先ほどまでコントローラーを握っていたせいか、唯の手は少し汗ばんでいる。
「絵音先輩と二人きり。だから、いっぱい恋人らしいことができると思って」
唯は表情を変えずに唇を舐めた。
濡れた唇はやけに扇情的で、挑発しているように私には見える。
知らなかった。
普段は眠たそうな顔をしているのに、恋人を誘う女の顔もできるんだ。
一瞬、唯が大人のセクシーな女性に見えたが、私は慌てて首を左右に振った。
「だめだめ! 罰ゲームなし! キスはまだ早いよ!」
「いいんですか、絵音先輩。罰ゲームをなくす場合、今から襲っちゃいますよ?」
「おおおっ襲う!? ゆっ、唯のえっち!」
「ええ。性欲を持て余すほどにはエッチですが何か?」
「聞きたくなかったよ、そのカミングアウト!」
何この後輩。
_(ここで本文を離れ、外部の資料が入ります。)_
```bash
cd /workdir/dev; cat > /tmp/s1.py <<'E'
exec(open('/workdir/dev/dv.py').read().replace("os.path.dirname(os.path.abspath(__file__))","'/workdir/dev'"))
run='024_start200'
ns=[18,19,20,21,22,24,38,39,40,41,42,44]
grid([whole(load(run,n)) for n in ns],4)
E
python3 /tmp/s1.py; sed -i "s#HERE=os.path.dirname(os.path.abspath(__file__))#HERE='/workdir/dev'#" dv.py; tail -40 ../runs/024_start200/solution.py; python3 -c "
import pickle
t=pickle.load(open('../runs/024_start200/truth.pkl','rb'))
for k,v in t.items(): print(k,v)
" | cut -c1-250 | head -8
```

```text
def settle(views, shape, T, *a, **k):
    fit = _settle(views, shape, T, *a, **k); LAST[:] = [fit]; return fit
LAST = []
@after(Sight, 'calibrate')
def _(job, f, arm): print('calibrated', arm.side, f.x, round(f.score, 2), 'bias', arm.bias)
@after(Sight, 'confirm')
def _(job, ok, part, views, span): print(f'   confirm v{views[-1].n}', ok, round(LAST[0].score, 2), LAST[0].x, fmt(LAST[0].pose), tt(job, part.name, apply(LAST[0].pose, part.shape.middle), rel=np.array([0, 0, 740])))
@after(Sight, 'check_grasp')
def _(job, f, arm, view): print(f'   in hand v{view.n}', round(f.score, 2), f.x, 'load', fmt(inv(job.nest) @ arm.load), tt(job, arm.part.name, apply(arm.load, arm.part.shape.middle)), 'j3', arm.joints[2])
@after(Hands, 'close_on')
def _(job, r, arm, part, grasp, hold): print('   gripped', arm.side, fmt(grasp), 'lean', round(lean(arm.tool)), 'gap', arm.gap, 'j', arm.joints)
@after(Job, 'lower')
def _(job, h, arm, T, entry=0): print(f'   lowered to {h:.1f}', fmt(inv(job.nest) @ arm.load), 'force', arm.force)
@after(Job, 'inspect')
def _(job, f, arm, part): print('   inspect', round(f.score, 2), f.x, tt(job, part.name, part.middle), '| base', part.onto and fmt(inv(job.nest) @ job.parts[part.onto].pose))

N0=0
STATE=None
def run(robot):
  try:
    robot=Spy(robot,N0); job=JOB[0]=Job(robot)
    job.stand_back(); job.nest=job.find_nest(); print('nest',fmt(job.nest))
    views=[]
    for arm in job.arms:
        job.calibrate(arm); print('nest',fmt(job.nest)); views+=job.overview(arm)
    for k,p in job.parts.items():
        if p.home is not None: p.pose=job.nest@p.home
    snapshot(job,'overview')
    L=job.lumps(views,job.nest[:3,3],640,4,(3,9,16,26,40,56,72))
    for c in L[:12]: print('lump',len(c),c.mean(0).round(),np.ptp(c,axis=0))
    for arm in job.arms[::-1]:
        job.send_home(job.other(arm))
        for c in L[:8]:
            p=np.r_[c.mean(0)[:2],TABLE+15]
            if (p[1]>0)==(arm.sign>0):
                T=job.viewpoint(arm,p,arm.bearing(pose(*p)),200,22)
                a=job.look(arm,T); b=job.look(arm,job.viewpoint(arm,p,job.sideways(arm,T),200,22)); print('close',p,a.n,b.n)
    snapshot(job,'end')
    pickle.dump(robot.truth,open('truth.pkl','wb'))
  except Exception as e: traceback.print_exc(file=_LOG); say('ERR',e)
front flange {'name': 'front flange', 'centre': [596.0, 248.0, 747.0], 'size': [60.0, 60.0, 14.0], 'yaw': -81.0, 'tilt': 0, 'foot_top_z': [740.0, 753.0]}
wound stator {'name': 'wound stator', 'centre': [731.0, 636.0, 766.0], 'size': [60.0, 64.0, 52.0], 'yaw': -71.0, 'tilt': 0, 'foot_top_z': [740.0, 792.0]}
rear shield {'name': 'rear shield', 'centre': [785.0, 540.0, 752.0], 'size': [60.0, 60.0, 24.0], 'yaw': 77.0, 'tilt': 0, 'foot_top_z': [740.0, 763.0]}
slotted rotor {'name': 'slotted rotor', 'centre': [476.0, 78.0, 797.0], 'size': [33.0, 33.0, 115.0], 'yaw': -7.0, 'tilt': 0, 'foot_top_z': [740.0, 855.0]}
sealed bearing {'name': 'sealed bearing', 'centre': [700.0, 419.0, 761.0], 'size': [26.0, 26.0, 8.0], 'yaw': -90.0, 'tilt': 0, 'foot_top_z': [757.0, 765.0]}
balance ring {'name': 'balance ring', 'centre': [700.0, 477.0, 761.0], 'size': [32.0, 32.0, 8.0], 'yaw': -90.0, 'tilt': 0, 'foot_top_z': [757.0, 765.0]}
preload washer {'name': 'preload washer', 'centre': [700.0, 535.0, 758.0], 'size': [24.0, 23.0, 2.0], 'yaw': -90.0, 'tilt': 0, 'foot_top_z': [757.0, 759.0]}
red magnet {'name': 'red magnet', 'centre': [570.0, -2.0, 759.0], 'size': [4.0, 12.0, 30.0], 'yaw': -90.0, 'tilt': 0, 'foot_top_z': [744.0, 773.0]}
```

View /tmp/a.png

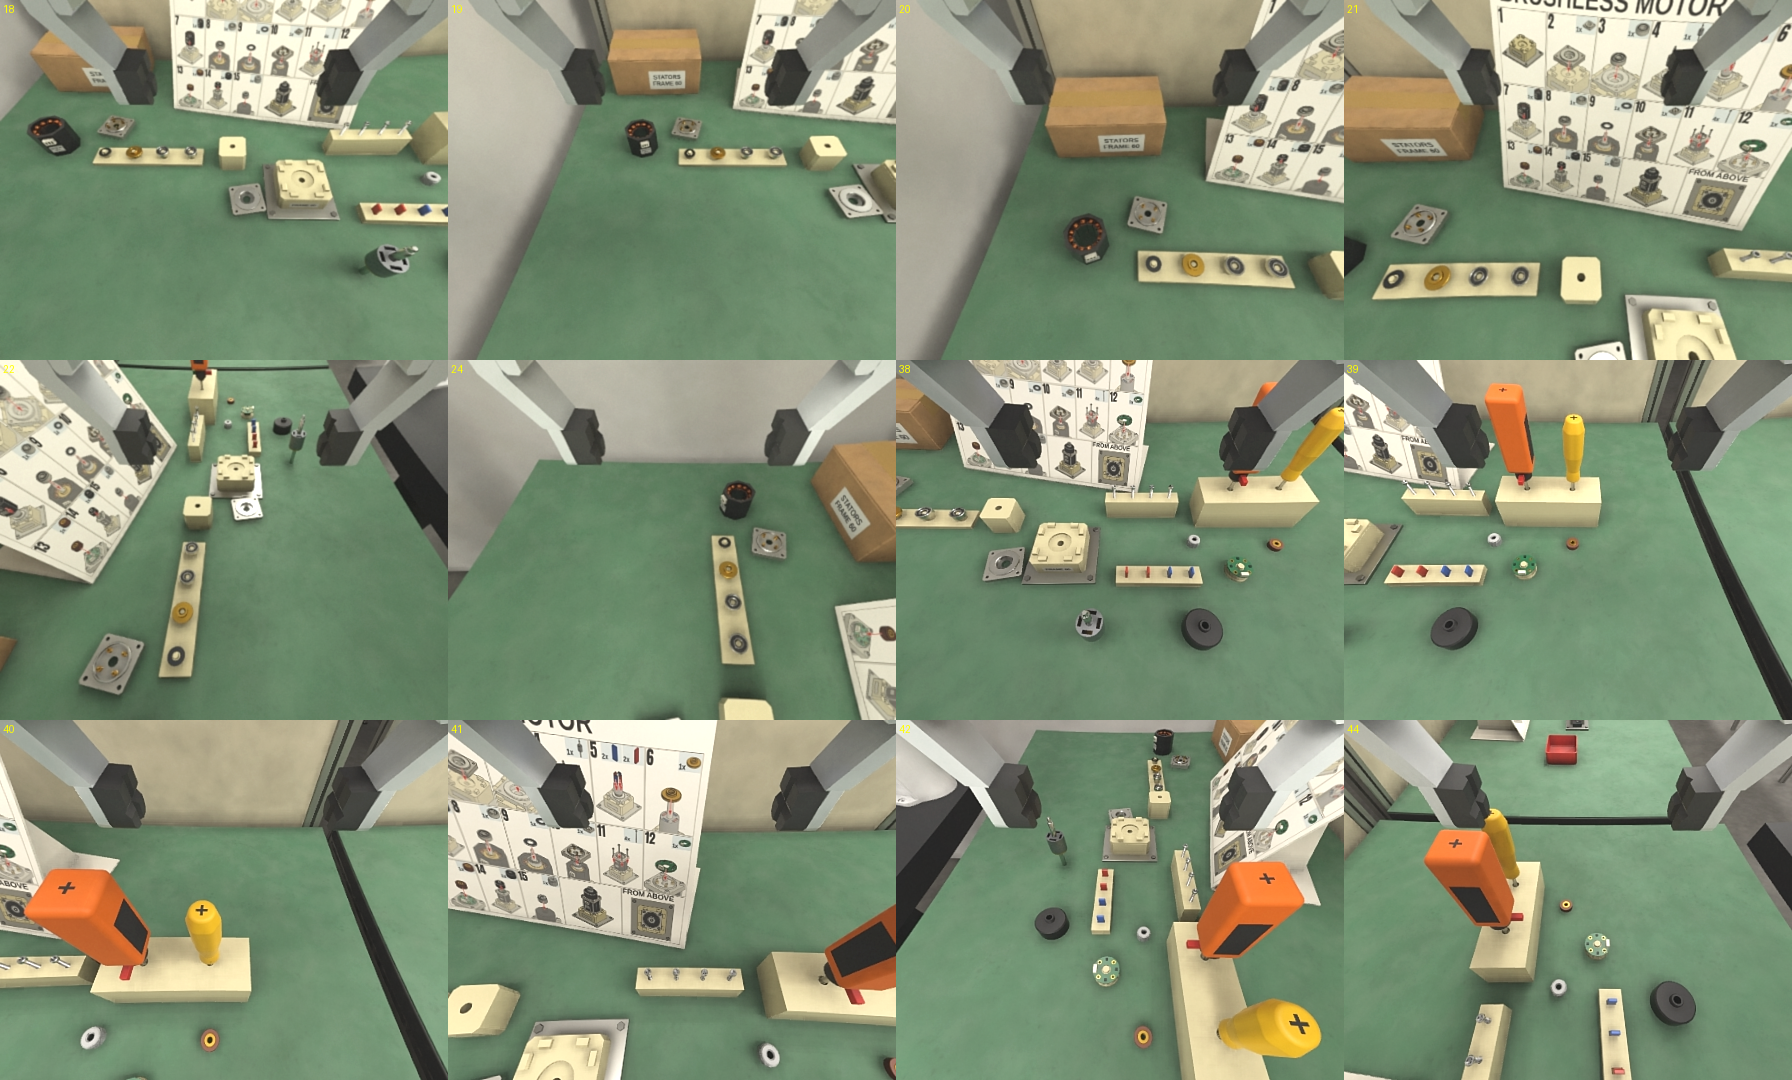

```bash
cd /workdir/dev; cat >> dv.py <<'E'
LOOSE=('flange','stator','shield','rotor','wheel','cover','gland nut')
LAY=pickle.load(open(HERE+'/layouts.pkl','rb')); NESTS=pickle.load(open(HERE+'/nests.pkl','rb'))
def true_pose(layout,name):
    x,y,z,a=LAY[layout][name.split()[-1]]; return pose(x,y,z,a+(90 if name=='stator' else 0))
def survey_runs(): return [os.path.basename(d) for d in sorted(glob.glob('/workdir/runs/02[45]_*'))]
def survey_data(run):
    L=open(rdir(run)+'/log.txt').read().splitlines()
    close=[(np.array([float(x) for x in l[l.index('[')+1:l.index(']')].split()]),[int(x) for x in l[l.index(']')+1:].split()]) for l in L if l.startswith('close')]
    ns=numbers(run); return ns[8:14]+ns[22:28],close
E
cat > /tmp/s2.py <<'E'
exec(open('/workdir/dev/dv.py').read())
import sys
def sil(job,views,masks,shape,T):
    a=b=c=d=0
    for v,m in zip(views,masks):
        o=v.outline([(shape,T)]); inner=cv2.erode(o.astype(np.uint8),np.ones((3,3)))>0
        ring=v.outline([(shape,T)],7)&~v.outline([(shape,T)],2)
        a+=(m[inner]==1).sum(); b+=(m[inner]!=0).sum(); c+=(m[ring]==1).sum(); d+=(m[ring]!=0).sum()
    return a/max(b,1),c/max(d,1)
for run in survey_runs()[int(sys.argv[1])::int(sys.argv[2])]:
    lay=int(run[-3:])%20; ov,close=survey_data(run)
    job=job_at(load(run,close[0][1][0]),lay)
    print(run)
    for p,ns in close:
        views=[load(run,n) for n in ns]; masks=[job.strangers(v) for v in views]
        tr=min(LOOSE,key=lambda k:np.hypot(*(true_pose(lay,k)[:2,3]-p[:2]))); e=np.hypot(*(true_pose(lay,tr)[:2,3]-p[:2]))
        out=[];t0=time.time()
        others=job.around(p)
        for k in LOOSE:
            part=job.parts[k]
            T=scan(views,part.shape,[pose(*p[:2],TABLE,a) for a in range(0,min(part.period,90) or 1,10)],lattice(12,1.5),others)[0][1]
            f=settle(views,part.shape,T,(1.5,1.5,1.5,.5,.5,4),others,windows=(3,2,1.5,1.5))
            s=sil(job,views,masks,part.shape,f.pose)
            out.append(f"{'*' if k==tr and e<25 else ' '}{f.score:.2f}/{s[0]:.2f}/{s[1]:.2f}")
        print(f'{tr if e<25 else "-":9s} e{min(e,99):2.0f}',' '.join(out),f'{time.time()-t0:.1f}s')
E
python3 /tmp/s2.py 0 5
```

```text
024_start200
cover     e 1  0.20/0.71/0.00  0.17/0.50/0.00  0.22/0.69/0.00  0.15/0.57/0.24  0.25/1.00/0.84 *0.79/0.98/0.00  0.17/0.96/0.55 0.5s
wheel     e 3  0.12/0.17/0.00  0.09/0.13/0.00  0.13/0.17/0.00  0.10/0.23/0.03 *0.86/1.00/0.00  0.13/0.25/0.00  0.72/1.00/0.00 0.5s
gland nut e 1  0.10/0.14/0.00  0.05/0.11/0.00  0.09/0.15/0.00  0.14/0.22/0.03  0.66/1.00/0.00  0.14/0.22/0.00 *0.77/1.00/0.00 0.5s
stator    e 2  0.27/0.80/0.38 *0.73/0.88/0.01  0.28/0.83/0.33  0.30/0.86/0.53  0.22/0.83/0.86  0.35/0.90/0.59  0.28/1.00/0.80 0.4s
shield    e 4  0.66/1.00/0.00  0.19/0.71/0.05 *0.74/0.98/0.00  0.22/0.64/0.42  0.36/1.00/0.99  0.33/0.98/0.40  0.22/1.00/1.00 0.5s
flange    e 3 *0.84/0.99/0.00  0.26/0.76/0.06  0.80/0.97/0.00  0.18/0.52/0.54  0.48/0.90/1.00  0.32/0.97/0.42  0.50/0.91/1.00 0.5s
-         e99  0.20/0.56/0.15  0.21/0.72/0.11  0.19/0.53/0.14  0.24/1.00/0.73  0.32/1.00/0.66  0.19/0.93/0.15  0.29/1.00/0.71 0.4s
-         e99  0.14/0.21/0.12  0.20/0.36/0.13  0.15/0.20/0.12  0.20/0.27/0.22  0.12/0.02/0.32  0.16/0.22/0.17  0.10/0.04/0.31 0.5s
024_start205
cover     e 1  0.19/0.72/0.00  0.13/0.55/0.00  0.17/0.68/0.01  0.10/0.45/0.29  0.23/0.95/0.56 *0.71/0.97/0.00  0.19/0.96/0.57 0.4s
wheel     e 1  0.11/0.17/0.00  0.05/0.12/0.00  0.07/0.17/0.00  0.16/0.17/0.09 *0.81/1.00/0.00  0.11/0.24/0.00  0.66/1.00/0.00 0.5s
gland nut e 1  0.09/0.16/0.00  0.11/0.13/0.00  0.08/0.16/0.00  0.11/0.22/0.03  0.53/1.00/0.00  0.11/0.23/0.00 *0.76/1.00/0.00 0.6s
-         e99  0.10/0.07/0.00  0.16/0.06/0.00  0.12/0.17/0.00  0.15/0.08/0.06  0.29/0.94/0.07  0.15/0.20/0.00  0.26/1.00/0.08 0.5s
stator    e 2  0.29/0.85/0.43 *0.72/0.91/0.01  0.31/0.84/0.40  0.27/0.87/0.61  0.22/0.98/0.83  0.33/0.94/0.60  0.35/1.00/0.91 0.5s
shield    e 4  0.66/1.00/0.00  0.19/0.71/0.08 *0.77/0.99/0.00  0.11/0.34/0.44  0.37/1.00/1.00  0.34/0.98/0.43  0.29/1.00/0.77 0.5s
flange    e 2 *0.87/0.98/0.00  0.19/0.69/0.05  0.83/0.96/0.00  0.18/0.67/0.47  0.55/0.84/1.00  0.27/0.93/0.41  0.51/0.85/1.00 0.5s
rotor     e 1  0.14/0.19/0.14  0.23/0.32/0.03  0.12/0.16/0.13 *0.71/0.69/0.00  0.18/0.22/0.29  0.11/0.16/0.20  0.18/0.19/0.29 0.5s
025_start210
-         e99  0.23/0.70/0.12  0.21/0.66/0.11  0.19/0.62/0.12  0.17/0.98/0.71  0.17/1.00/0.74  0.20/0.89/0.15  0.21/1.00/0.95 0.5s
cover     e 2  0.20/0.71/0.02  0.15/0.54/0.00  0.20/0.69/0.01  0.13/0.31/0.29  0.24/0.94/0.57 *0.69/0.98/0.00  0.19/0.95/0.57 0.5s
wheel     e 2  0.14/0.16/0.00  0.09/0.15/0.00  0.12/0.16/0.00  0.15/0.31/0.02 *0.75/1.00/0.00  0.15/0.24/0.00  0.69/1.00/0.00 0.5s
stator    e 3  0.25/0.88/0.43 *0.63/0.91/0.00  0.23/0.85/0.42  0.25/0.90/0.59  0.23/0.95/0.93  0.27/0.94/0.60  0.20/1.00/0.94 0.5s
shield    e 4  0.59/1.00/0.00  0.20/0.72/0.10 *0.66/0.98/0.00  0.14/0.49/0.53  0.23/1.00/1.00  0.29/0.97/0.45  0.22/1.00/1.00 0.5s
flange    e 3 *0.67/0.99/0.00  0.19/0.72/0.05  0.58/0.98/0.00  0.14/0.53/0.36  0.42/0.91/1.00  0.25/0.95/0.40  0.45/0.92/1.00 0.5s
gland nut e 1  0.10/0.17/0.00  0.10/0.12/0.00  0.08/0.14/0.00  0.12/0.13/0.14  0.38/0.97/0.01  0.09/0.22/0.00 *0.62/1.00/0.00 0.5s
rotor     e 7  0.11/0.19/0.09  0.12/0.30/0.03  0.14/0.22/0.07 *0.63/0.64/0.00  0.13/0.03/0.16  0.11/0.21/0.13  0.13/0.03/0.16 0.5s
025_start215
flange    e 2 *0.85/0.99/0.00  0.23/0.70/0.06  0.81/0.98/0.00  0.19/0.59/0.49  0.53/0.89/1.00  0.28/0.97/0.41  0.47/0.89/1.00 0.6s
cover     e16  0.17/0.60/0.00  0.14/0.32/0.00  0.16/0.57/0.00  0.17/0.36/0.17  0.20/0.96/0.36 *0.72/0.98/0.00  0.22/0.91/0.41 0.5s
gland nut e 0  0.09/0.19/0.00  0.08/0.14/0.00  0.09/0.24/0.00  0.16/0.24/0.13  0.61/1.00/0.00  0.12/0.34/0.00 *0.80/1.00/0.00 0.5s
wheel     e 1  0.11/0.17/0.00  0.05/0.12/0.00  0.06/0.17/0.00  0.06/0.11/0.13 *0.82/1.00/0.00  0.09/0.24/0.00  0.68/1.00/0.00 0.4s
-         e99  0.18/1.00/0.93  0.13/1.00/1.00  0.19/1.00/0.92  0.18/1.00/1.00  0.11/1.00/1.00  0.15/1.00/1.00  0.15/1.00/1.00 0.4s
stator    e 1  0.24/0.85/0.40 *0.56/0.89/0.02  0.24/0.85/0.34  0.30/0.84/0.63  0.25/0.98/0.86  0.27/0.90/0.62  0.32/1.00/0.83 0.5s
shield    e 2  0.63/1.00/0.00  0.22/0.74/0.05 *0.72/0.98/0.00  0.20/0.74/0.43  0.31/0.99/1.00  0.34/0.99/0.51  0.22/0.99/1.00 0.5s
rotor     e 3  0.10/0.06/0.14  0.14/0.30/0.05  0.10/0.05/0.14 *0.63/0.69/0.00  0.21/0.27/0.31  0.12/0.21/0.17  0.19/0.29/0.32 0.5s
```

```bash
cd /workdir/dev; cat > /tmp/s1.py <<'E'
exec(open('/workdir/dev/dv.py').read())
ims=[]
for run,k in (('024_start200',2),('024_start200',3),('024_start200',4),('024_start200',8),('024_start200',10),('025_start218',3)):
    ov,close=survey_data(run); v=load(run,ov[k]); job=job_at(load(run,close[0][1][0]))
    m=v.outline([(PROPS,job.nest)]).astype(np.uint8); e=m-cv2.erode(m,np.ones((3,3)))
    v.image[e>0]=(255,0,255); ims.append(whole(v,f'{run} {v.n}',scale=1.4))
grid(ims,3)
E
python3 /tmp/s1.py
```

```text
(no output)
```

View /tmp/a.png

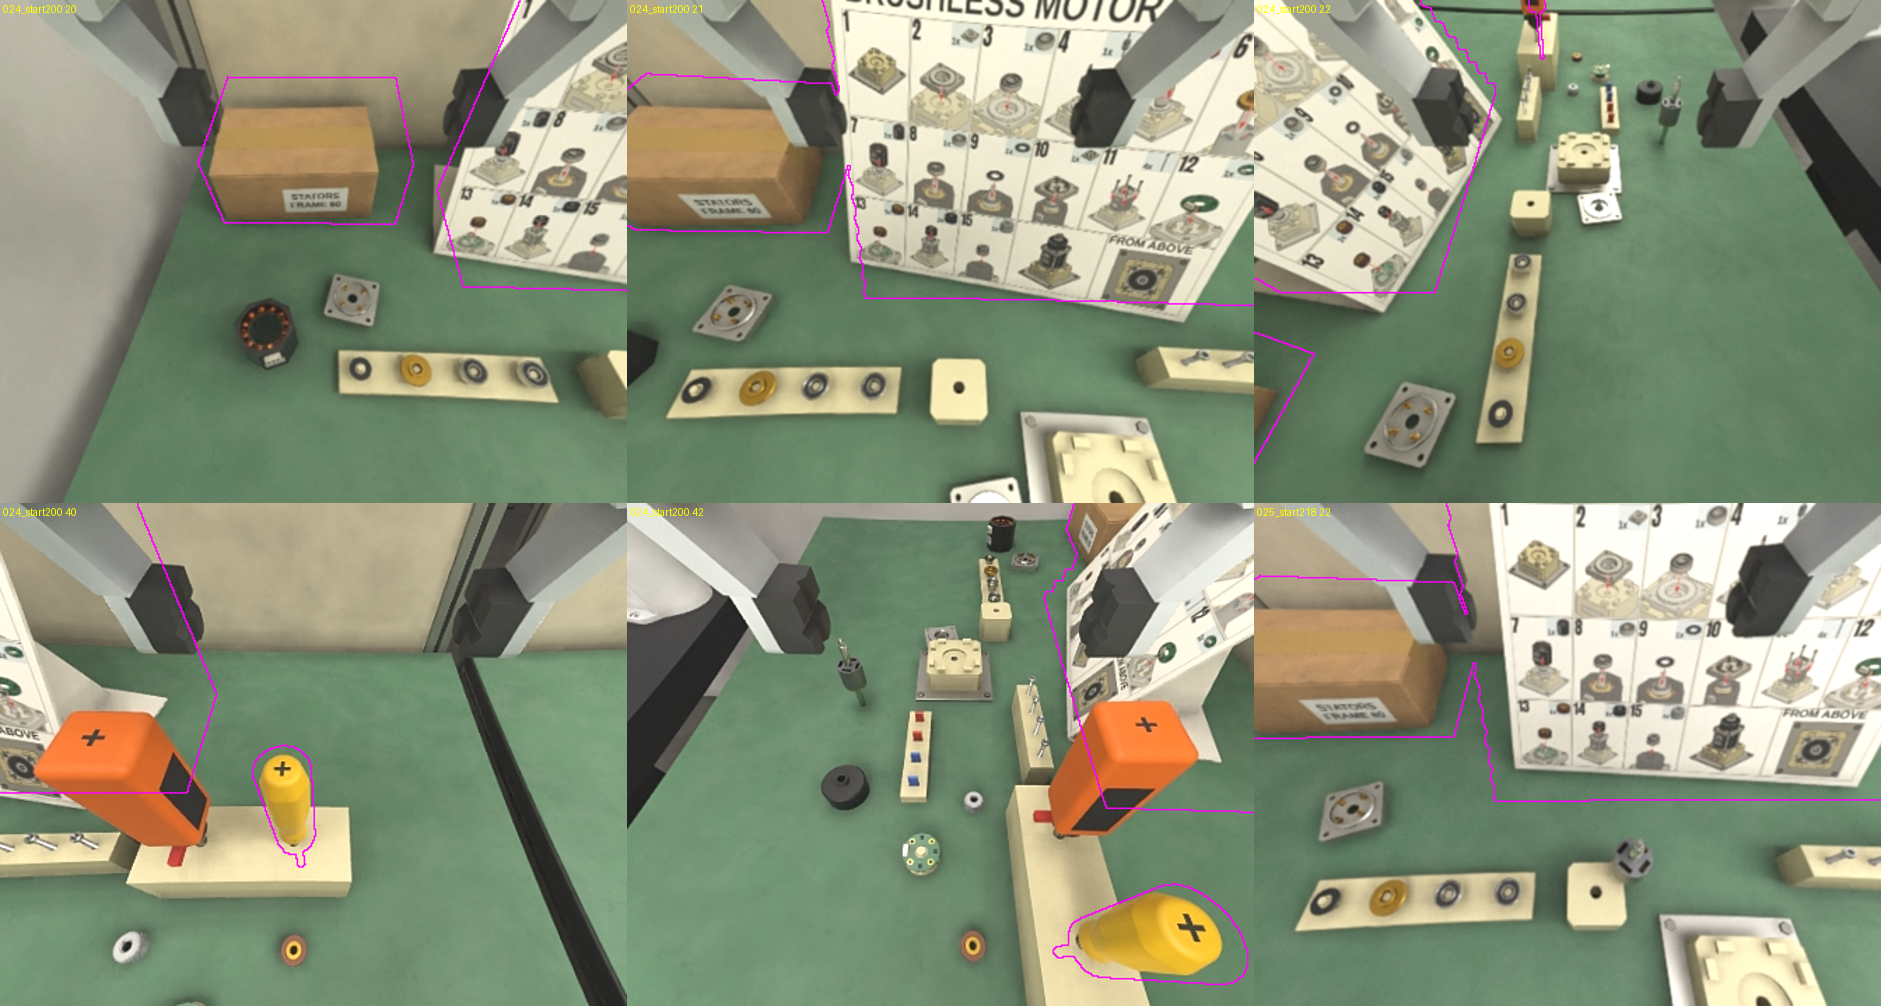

普段とは打って変わって全力なんですけど。
唯ってば、どれだけエッチなのだろう。
私の服を脱がして、あんなことやこんなことをするつもりじゃ……うがーっ! それは無理! 付き合って五年後でも無理かもしれない!
唯は意外と頑固だ。主張を曲げたりはしないだろう。
だとすれば、私が性欲の魔の手から逃れる方法はただ一つ。
このゲームに、勝つしかない。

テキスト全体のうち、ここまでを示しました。